Assim é e será, também, com os nossos filhos. E tomara que possamos nos orgulhar daquilo que semeamos no cotidiano, até mesmo – e principalmente – quando ao menos nos damos conta do feito. Porque esta construção ocorre contínua e ardilosamente. Talvez aconteça de forma mais consistente no “não” do que no “sim”, sem que um signifique falta de amor e o outro a expressão exata do bem-querer.

É traiçoeira esta arte de compor gente, sem que tenhamos em mãos os instrumentos – que nos fogem indiferentes à nossa vontade – tão necessários à impossível escultura.

Todos vivemos, pais e filhos, os nossos tempos de desencontros. Necessários, mas dolorosos para ambas as partes. Foi assim no momento em que “descobrimos” que o mundo nos pertencia; é assim quando parece aos nossos filhos que são eles os “felizes proprietários” do que vai além da linha do horizonte.

Difícil é descobrir o momento em que se dá o reencontro. Como filhos amadurecidos, já imaginamos, com alguma chance de acerto, o que somos. E chega a hora de sabermos, também, o que foram e sempre serão os pais nas nossas vidas. Quão maravilhoso é quando percebemos que as diferenças e semelhanças são, em partes iguais, responsáveis pelo amor que restou íntegro – mesmo que arranhado, envelhecido e às vezes até silencioso, de poucos dizeres.

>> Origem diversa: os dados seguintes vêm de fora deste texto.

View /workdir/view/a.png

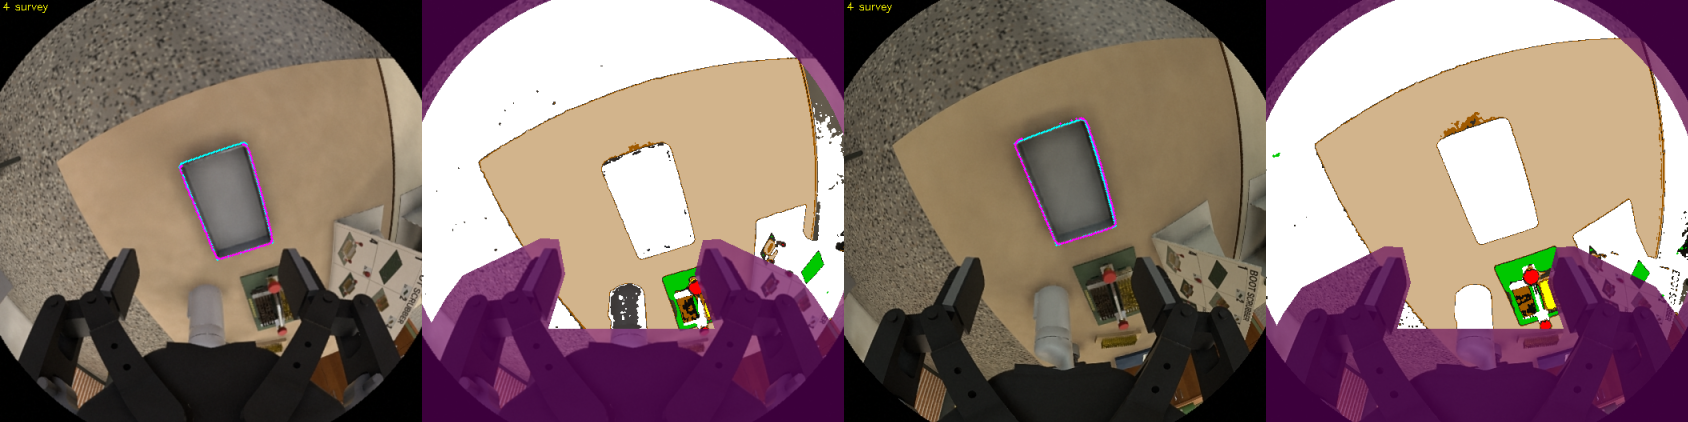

Oscar Wilde construiu um dos personagens mais cínicos da Literatura Universal: Lord Henry, do antológico “O retrato de Dorian Gray”. O que nos diz o indigitado?

– Poucos de nós têm a chance de perdoar seus próprios pais.

Vale a pena torcer para que nossos filhos sejam contemplados – e agradecer pela sorte, se ela bateu à nossa porta.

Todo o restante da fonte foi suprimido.